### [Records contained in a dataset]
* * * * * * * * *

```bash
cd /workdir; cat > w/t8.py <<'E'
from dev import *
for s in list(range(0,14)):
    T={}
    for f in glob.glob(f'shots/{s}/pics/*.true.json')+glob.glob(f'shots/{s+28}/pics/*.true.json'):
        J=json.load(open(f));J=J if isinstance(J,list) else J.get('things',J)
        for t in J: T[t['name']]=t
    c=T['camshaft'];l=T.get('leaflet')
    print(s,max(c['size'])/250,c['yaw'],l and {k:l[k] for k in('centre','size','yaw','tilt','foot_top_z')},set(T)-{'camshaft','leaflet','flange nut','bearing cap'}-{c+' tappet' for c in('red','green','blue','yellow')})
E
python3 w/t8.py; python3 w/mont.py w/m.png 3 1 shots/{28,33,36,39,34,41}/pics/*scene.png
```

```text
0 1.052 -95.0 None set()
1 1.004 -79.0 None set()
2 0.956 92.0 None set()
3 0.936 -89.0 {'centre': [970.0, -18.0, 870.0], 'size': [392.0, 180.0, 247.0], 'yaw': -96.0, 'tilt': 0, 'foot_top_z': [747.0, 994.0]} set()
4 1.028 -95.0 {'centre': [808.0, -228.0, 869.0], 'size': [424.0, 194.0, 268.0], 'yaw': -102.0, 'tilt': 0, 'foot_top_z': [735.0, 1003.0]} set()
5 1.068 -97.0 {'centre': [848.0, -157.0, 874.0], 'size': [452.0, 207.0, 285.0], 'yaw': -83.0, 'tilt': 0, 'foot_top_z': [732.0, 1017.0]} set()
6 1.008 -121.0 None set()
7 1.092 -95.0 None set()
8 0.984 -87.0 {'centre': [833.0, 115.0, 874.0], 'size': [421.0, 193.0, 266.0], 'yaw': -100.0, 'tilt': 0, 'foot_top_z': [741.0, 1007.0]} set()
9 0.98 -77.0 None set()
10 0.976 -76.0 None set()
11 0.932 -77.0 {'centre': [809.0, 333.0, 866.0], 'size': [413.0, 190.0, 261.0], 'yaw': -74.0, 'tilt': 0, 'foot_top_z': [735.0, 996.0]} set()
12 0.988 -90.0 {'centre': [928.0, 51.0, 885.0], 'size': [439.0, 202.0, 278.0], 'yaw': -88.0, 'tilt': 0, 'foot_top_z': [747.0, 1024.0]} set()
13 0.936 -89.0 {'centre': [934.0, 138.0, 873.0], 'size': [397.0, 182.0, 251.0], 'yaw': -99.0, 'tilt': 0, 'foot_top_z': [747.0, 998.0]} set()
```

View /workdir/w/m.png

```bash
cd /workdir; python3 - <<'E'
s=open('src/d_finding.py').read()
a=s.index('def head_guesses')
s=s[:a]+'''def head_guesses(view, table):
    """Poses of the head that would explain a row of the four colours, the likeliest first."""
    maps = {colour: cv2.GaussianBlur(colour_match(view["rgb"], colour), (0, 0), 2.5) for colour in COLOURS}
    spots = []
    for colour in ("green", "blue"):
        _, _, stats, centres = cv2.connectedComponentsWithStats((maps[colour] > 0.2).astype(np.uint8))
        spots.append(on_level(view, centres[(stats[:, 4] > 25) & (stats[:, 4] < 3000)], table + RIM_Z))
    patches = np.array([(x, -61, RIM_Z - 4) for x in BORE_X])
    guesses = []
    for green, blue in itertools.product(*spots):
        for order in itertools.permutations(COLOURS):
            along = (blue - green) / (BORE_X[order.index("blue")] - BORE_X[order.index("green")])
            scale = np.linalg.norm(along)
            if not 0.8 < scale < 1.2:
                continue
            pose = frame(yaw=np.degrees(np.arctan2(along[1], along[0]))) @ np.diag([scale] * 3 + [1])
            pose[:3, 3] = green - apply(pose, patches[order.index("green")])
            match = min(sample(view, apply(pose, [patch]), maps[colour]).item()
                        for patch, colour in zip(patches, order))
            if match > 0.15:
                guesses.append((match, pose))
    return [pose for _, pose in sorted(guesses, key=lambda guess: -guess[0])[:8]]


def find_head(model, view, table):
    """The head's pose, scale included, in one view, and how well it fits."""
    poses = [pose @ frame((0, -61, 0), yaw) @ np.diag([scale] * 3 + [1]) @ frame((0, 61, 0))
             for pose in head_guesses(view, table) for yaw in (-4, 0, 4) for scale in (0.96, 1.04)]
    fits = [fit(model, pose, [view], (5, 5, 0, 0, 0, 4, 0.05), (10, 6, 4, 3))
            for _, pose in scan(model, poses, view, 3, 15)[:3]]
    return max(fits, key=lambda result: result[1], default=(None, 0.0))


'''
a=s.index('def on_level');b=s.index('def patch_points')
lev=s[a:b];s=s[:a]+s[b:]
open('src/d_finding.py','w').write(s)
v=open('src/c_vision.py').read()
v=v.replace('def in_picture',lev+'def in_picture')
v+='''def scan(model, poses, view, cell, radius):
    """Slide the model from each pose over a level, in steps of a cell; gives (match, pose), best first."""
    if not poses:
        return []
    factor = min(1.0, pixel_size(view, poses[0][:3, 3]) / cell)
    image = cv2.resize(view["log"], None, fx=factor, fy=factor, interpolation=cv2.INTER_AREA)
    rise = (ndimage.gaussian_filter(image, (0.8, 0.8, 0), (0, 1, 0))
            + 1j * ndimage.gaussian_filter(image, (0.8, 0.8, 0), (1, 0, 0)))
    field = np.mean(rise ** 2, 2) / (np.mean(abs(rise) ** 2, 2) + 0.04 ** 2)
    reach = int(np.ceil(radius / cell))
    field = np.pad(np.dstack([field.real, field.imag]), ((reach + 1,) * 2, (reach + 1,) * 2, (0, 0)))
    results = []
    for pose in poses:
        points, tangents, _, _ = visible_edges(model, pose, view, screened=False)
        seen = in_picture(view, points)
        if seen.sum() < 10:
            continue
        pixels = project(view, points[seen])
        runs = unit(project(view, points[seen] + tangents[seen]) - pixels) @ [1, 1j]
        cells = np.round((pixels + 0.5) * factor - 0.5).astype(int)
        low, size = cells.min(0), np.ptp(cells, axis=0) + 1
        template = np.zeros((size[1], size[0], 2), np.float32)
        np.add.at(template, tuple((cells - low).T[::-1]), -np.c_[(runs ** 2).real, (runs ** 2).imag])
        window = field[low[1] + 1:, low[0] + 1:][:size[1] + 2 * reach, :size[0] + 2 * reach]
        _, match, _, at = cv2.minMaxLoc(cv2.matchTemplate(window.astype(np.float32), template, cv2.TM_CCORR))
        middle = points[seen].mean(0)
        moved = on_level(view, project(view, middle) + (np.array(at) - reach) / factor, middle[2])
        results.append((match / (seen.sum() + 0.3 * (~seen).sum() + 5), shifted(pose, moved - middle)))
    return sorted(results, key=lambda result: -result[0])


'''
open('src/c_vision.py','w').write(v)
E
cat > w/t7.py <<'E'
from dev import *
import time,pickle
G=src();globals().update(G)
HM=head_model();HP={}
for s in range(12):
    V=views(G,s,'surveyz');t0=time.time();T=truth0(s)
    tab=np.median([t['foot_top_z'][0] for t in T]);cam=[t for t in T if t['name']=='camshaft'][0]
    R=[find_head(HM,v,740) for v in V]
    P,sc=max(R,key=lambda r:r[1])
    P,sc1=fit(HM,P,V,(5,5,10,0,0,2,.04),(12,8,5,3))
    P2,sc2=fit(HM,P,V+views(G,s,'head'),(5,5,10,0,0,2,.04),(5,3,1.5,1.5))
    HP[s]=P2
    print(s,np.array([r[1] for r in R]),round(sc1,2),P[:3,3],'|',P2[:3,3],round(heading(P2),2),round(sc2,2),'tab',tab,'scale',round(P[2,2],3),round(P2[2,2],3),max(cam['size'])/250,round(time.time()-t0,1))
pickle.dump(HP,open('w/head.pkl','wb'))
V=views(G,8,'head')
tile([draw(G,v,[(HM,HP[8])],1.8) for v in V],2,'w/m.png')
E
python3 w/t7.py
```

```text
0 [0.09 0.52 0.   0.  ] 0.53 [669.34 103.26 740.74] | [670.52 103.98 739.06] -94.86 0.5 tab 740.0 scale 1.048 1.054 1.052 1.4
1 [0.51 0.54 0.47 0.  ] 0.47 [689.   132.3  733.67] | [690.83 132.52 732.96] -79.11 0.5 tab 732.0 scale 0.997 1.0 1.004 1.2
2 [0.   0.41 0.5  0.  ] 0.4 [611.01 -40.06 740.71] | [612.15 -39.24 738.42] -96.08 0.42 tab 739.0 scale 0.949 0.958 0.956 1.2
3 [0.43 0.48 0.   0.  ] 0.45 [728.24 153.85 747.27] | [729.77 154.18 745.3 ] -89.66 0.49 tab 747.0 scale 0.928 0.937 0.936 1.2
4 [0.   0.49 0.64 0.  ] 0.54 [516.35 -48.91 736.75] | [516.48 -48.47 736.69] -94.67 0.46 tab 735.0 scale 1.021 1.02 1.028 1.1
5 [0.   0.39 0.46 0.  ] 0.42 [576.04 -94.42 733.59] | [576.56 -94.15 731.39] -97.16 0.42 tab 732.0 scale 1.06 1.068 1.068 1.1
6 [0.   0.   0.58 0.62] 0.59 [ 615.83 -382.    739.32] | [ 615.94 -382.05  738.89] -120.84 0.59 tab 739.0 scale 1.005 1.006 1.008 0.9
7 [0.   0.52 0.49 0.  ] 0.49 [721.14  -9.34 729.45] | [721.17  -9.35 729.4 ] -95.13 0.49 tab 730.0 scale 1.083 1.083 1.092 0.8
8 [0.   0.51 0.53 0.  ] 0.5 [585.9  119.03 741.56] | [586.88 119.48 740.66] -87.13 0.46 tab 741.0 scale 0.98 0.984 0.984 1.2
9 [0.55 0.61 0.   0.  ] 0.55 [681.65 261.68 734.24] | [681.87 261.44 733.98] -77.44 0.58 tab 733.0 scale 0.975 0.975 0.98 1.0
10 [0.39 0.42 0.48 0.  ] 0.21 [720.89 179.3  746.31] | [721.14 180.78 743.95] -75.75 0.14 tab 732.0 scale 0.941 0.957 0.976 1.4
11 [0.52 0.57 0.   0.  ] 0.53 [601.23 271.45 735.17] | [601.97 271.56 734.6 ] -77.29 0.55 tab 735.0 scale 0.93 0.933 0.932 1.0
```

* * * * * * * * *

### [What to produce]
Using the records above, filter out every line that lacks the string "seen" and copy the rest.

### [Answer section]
        seen = in_picture(view, points)
        if seen.sum() < 10:
        pixels = project(view, points[seen])
        runs = unit(project(view, points[seen] + tangents[seen]) - pixels) @ [1, 1j]
        middle = points[seen].mean(0)
        results.append((match / (seen.sum() + 0.3 * (~seen).sum() + 5), shifted(pose, moved - middle)))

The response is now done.